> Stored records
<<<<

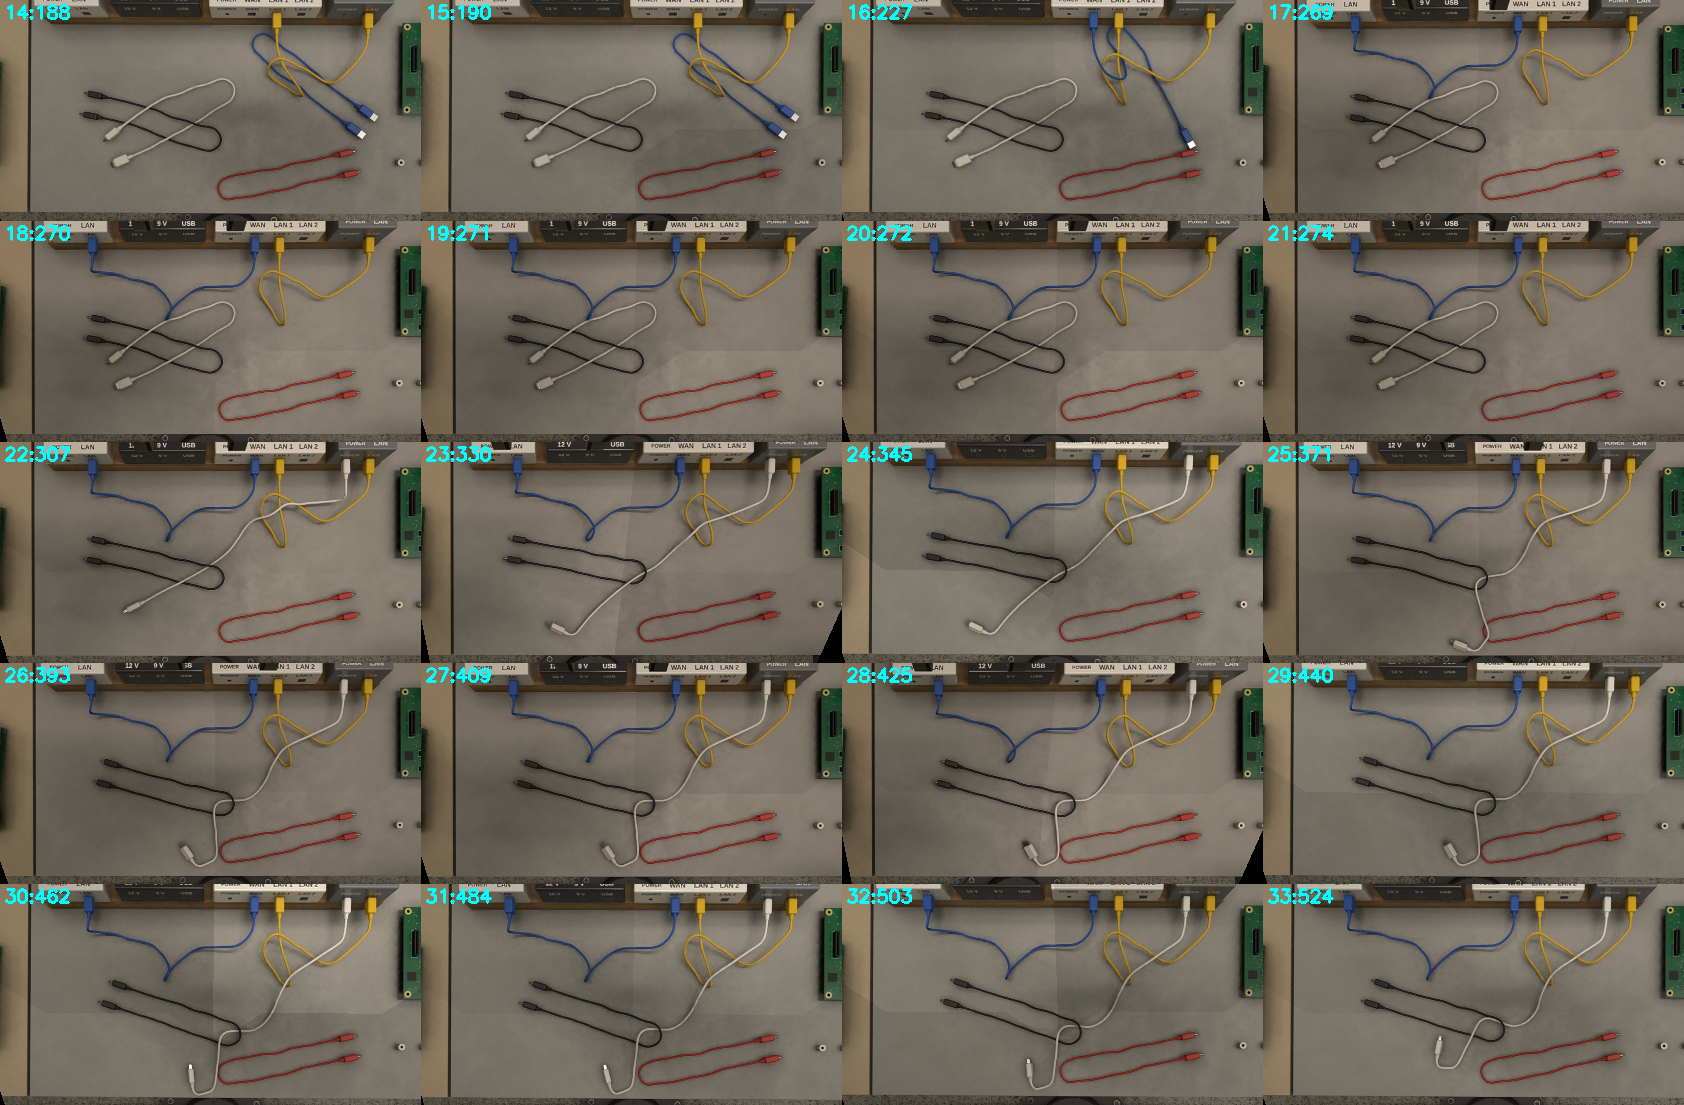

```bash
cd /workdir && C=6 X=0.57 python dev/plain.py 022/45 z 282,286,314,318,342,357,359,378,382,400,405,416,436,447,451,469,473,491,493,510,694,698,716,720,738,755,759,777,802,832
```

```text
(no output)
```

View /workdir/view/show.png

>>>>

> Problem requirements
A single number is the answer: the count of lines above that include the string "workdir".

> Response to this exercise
2